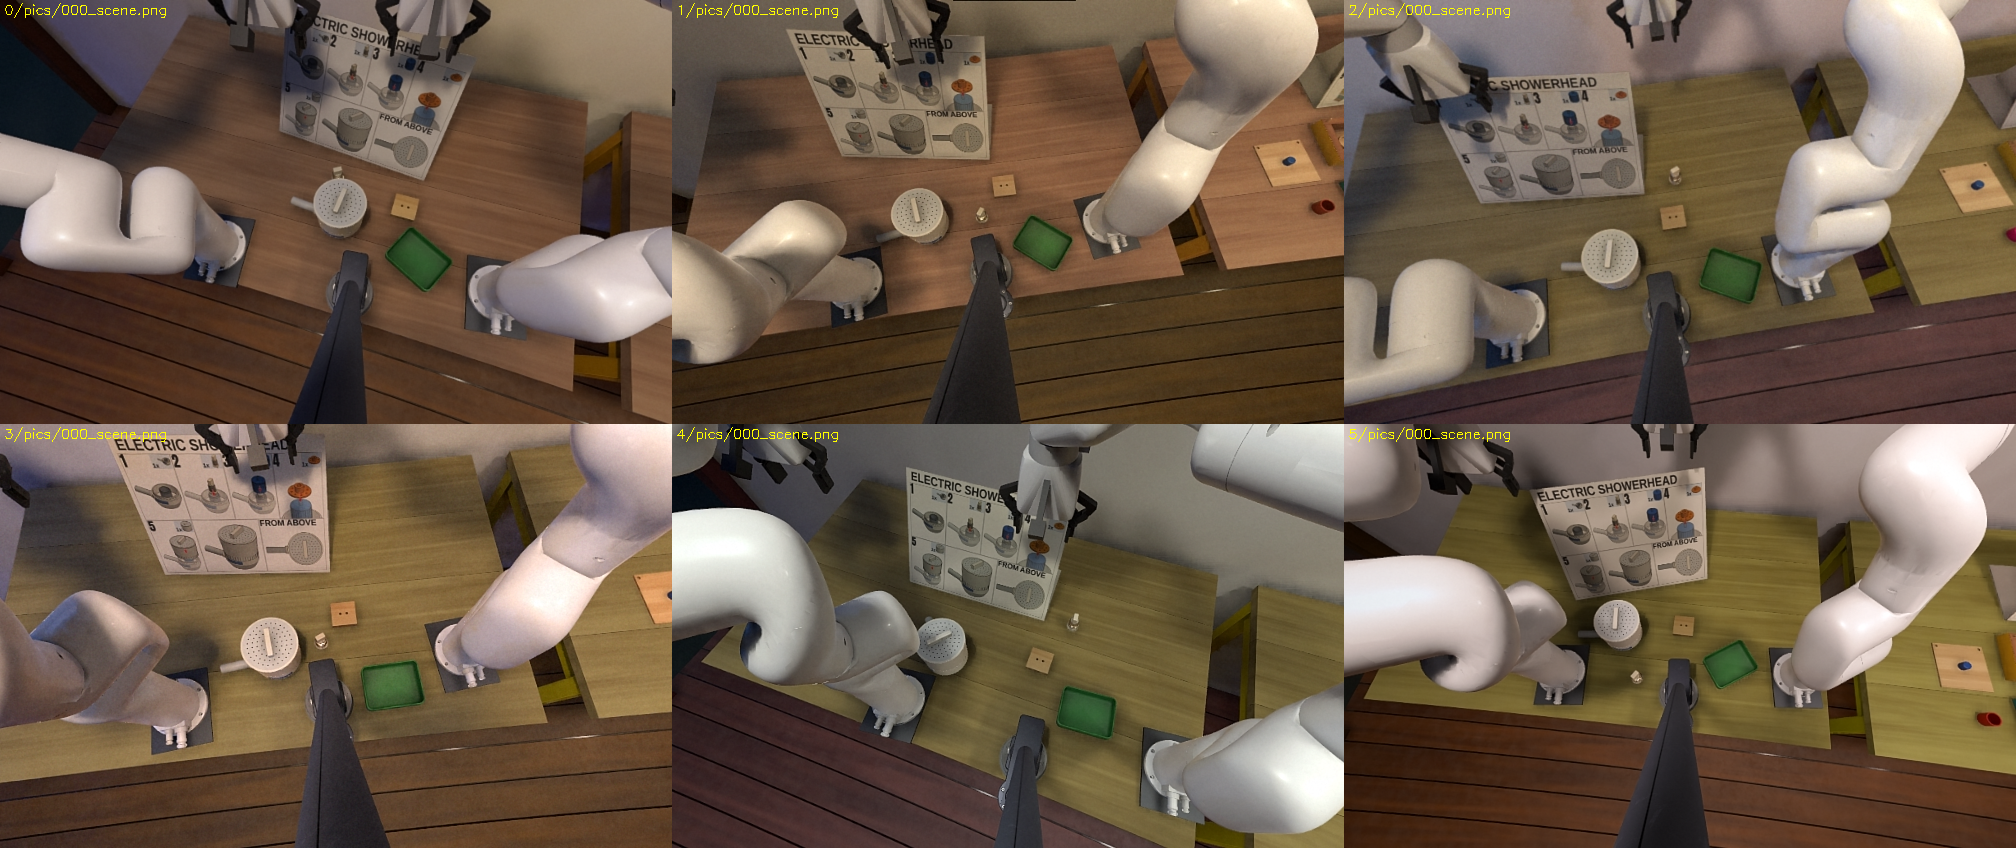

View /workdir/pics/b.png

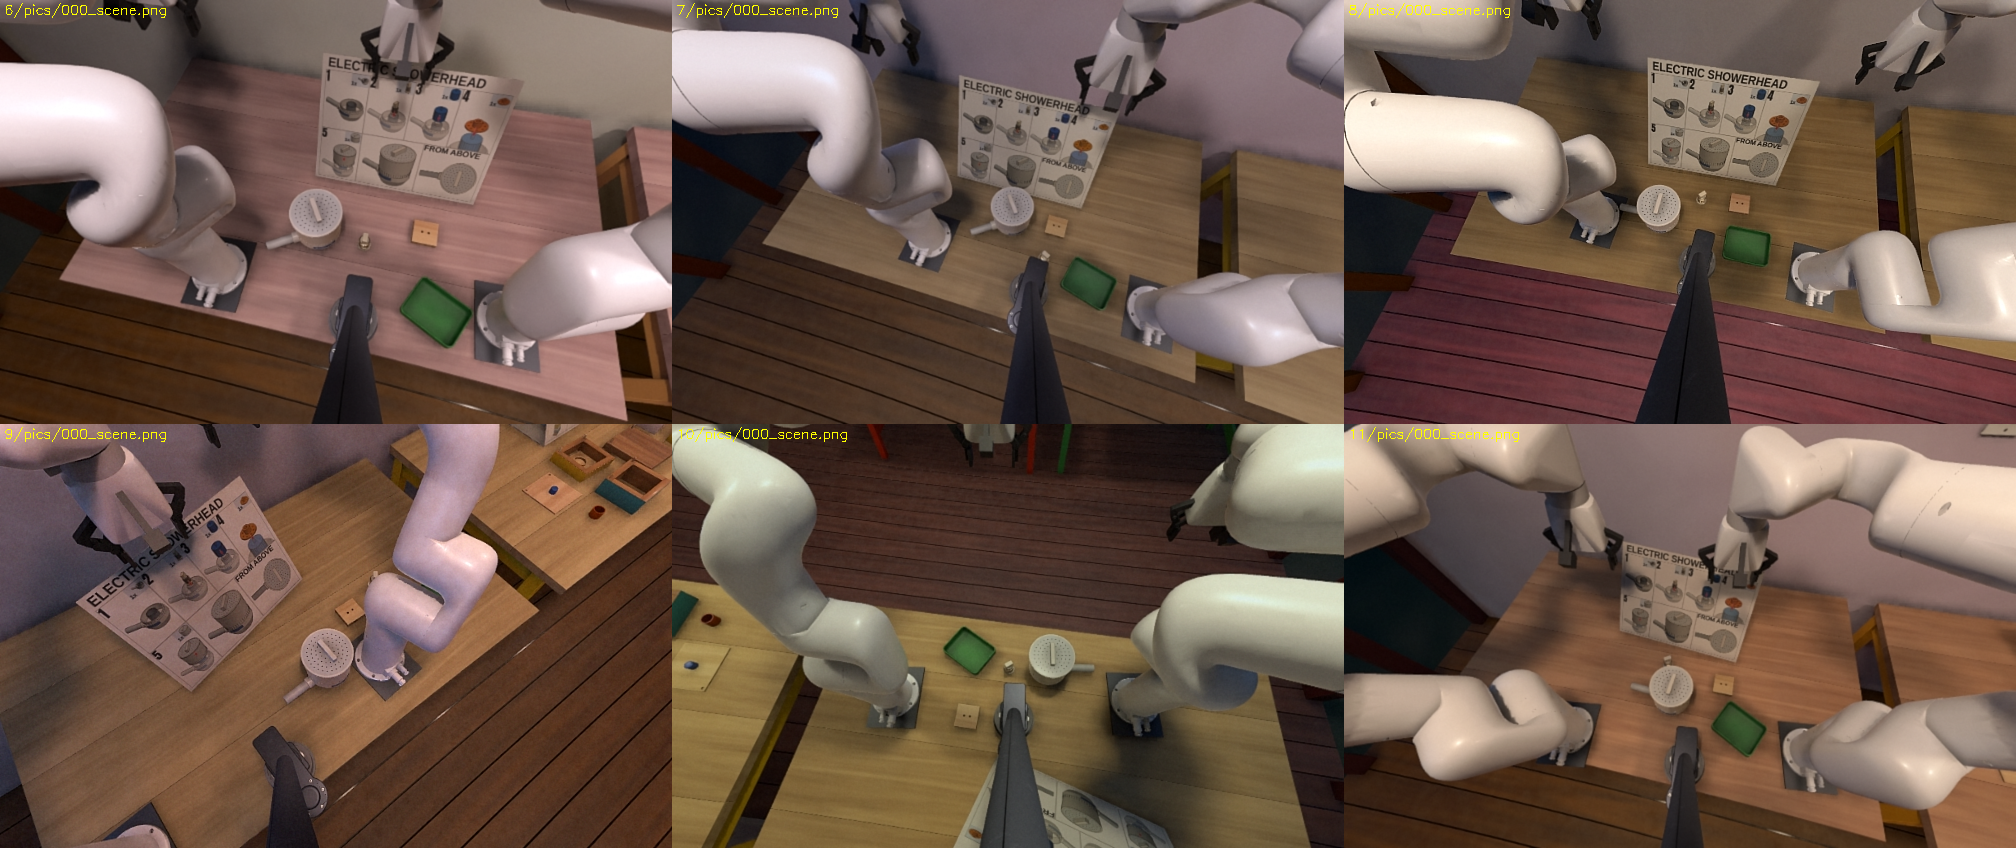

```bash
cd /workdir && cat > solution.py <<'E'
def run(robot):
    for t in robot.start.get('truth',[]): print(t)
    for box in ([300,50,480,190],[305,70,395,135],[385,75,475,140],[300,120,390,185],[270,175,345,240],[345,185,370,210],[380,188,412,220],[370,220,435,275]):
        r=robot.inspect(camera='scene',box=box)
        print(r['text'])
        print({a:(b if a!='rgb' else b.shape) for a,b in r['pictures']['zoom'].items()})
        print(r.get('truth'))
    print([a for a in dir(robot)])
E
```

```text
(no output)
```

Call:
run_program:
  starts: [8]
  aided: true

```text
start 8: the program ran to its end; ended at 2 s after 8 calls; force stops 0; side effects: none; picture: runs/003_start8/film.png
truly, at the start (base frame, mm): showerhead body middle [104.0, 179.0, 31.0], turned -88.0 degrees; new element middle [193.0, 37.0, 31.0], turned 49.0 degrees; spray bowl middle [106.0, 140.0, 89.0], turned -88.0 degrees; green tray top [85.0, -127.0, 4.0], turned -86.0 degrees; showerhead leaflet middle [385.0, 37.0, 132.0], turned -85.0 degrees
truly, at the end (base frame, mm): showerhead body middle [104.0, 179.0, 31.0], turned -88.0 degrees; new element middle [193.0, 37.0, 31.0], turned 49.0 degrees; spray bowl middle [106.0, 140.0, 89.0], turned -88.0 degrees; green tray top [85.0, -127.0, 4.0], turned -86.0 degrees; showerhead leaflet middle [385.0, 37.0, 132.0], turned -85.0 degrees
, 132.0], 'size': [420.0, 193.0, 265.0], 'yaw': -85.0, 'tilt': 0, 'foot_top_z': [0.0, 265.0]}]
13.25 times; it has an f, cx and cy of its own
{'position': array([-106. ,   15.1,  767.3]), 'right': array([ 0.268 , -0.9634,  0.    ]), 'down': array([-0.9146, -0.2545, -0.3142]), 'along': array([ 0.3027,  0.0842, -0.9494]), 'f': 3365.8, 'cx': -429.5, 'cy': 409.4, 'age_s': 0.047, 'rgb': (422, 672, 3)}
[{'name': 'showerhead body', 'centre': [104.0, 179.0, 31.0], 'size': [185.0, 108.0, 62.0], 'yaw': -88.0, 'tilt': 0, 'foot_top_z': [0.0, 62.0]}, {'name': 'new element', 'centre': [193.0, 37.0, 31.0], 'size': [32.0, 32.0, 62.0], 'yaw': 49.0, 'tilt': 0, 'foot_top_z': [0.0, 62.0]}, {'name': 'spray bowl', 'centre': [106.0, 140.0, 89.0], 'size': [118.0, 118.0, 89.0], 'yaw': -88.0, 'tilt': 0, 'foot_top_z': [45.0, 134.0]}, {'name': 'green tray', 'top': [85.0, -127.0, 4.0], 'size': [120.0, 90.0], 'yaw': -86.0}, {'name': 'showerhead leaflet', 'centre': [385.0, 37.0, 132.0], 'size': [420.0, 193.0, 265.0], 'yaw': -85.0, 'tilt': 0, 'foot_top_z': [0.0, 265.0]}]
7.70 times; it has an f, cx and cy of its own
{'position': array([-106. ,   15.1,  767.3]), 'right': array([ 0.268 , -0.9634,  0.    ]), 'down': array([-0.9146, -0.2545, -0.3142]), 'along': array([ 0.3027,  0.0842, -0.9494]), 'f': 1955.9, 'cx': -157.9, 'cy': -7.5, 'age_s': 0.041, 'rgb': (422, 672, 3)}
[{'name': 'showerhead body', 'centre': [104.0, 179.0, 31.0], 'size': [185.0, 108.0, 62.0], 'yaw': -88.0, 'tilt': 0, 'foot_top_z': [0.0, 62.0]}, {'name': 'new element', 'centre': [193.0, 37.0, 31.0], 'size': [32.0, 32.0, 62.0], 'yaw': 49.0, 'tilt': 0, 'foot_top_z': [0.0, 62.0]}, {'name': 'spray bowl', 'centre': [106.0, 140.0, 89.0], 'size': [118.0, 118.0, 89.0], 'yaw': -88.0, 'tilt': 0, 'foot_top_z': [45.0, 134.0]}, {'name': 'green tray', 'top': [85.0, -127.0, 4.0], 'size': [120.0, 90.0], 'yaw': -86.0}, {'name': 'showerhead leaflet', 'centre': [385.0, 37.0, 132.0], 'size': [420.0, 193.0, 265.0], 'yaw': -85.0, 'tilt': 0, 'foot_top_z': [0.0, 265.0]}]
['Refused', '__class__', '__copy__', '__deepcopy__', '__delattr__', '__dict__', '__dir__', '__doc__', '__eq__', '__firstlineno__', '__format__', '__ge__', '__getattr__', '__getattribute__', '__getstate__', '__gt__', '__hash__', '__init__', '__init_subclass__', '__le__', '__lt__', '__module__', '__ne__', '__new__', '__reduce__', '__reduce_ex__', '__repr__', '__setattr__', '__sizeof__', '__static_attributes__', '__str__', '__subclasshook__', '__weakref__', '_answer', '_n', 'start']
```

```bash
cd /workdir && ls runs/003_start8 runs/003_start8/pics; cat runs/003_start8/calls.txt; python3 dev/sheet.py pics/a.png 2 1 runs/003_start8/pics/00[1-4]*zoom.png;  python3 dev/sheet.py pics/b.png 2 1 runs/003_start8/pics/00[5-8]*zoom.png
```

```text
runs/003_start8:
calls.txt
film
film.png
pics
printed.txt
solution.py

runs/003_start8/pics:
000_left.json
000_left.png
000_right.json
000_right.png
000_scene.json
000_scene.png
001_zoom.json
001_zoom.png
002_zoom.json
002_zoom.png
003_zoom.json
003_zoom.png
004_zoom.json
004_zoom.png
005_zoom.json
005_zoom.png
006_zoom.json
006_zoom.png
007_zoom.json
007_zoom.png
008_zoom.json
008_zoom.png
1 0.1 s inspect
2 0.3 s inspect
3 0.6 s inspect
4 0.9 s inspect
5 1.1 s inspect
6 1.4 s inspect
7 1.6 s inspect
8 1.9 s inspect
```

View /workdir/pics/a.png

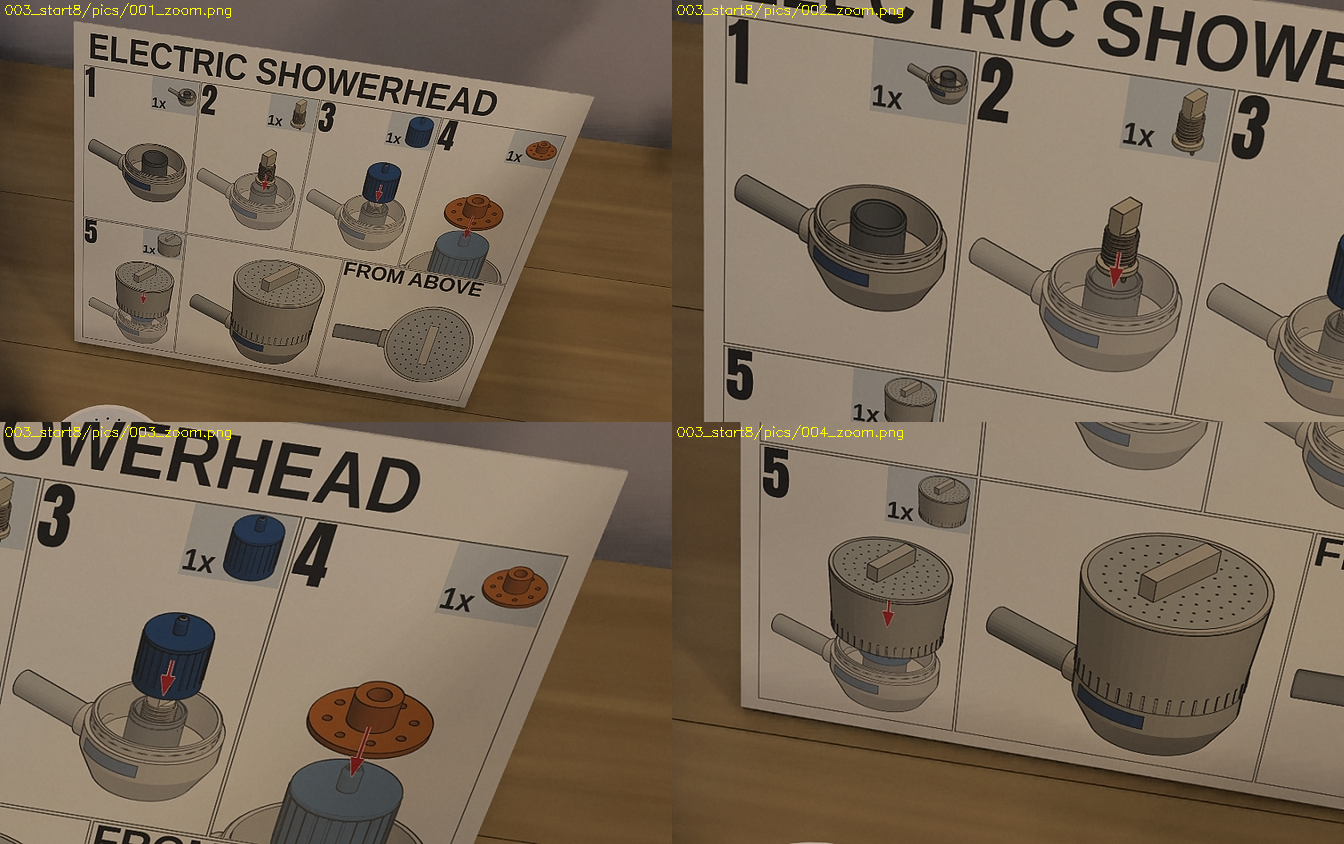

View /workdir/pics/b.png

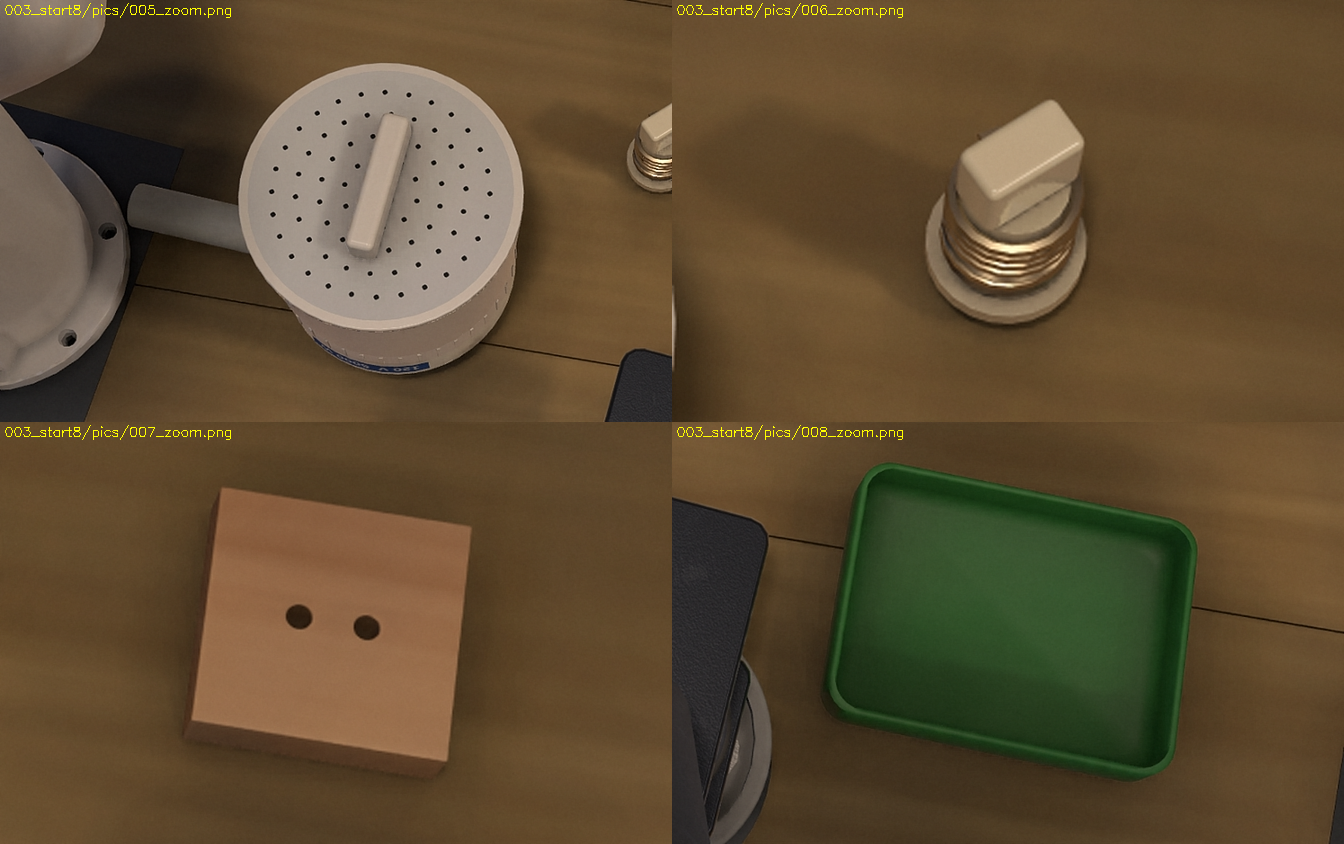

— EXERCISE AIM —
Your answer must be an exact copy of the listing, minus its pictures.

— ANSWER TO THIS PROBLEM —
View /workdir/pics/b.png


```bash
cd /workdir && cat > solution.py <<'E'
def run(robot):
    for t in robot.start.get('truth',[]): print(t)
    for box in ([300,50,480,190],[305,70,395,135],[385,75,475,140],[300,120,390,185],[270,175,345,240],[345,185,370,210],[380,188,412,220],[370,220,435,275]):
        r=robot.inspect(camera='scene',box=box)
        print(r['text'])
        print({a:(b if a!='rgb' else b.shape) for a,b in r['pictures']['zoom'].items()})
        print(r.get('truth'))
    print([a for a in dir(robot)])
E
```

```text
(no output)
```

Call:
run_program:
  starts: [8]
  aided: true

```text
start 8: the program ran to its end; ended at 2 s after 8 calls; force stops 0; side effects: none; picture: runs/003_start8/film.png
truly, at the start (base frame, mm): showerhead body middle [104.0, 179.0, 31.0], turned -88.0 degrees; new element middle [193.0, 37.0, 31.0], turned 49.0 degrees; spray bowl middle [106.0, 140.0, 89.0], turned -88.0 degrees; green tray top [85.0, -127.0, 4.0], turned -86.0 degrees; showerhead leaflet middle [385.0, 37.0, 132.0], turned -85.0 degrees
truly, at the end (base frame, mm): showerhead body middle [104.0, 179.0, 31.0], turned -88.0 degrees; new element middle [193.0, 37.0, 31.0], turned 49.0 degrees; spray bowl middle [106.0, 140.0, 89.0], turned -88.0 degrees; green tray top [85.0, -127.0, 4.0], turned -86.0 degrees; showerhead leaflet middle [385.0, 37.0, 132.0], turned -85.0 degrees
, 132.0], 'size': [420.0, 193.0, 265.0], 'yaw': -85.0, 'tilt': 0, 'foot_top_z': [0.0, 265.0]}]
13.25 times; it has an f, cx and cy of its own
{'position': array([-106. ,   15.1,  767.3]), 'right': array([ 0.268 , -0.9634,  0.    ]), 'down': array([-0.9146, -0.2545, -0.3142]), 'along': array([ 0.3027,  0.0842, -0.9494]), 'f': 3365.8, 'cx': -429.5, 'cy': 409.4, 'age_s': 0.047, 'rgb': (422, 672, 3)}
[{'name': 'showerhead body', 'centre': [104.0, 179.0, 31.0], 'size': [185.0, 108.0, 62.0], 'yaw': -88.0, 'tilt': 0, 'foot_top_z': [0.0, 62.0]}, {'name': 'new element', 'centre': [193.0, 37.0, 31.0], 'size': [32.0, 32.0, 62.0], 'yaw': 49.0, 'tilt': 0, 'foot_top_z': [0.0, 62.0]}, {'name': 'spray bowl', 'centre': [106.0, 140.0, 89.0], 'size': [118.0, 118.0, 89.0], 'yaw': -88.0, 'tilt': 0, 'foot_top_z': [45.0, 134.0]}, {'name': 'green tray', 'top': [85.0, -127.0, 4.0], 'size': [120.0, 90.0], 'yaw': -86.0}, {'name': 'showerhead leaflet', 'centre': [385.0, 37.0, 132.0], 'size': [420.0, 193.0, 265.0], 'yaw': -85.0, 'tilt': 0, 'foot_top_z': [0.0, 265.0]}]
7.70 times; it has an f, cx and cy of its own
{'position': array([-106. ,   15.1,  767.3]), 'right': array([ 0.268 , -0.9634,  0.    ]), 'down': array([-0.9146, -0.2545, -0.3142]), 'along': array([ 0.3027,  0.0842, -0.9494]), 'f': 1955.9, 'cx': -157.9, 'cy': -7.5, 'age_s': 0.041, 'rgb': (422, 672, 3)}
[{'name': 'showerhead body', 'centre': [104.0, 179.0, 31.0], 'size': [185.0, 108.0, 62.0], 'yaw': -88.0, 'tilt': 0, 'foot_top_z': [0.0, 62.0]}, {'name': 'new element', 'centre': [193.0, 37.0, 31.0], 'size': [32.0, 32.0, 62.0], 'yaw': 49.0, 'tilt': 0, 'foot_top_z': [0.0, 62.0]}, {'name': 'spray bowl', 'centre': [106.0, 140.0, 89.0], 'size': [118.0, 118.0, 89.0], 'yaw': -88.0, 'tilt': 0, 'foot_top_z': [45.0, 134.0]}, {'name': 'green tray', 'top': [85.0, -127.0, 4.0], 'size': [120.0, 90.0], 'yaw': -86.0}, {'name': 'showerhead leaflet', 'centre': [385.0, 37.0, 132.0], 'size': [420.0, 193.0, 265.0], 'yaw': -85.0, 'tilt': 0, 'foot_top_z': [0.0, 265.0]}]
['Refused', '__class__', '__copy__', '__deepcopy__', '__delattr__', '__dict__', '__dir__', '__doc__', '__eq__', '__firstlineno__', '__format__', '__ge__', '__getattr__', '__getattribute__', '__getstate__', '__gt__', '__hash__', '__init__', '__init_subclass__', '__le__', '__lt__', '__module__', '__ne__', '__new__', '__reduce__', '__reduce_ex__', '__repr__', '__setattr__', '__sizeof__', '__static_attributes__', '__str__', '__subclasshook__', '__weakref__', '_answer', '_n', 'start']
```

```bash
cd /workdir && ls runs/003_start8 runs/003_start8/pics; cat runs/003_start8/calls.txt; python3 dev/sheet.py pics/a.png 2 1 runs/003_start8/pics/00[1-4]*zoom.png;  python3 dev/sheet.py pics/b.png 2 1 runs/003_start8/pics/00[5-8]*zoom.png
```

```text
runs/003_start8:
calls.txt
film
film.png
pics
printed.txt
solution.py

runs/003_start8/pics:
000_left.json
000_left.png
000_right.json
000_right.png
000_scene.json
000_scene.png
001_zoom.json
001_zoom.png
002_zoom.json
002_zoom.png
003_zoom.json
003_zoom.png
004_zoom.json
004_zoom.png
005_zoom.json
005_zoom.png
006_zoom.json
006_zoom.png
007_zoom.json
007_zoom.png
008_zoom.json
008_zoom.png
1 0.1 s inspect
2 0.3 s inspect
3 0.6 s inspect
4 0.9 s inspect
5 1.1 s inspect
6 1.4 s inspect
7 1.6 s inspect
8 1.9 s inspect
```

View /workdir/pics/a.png


View /workdir/pics/b.png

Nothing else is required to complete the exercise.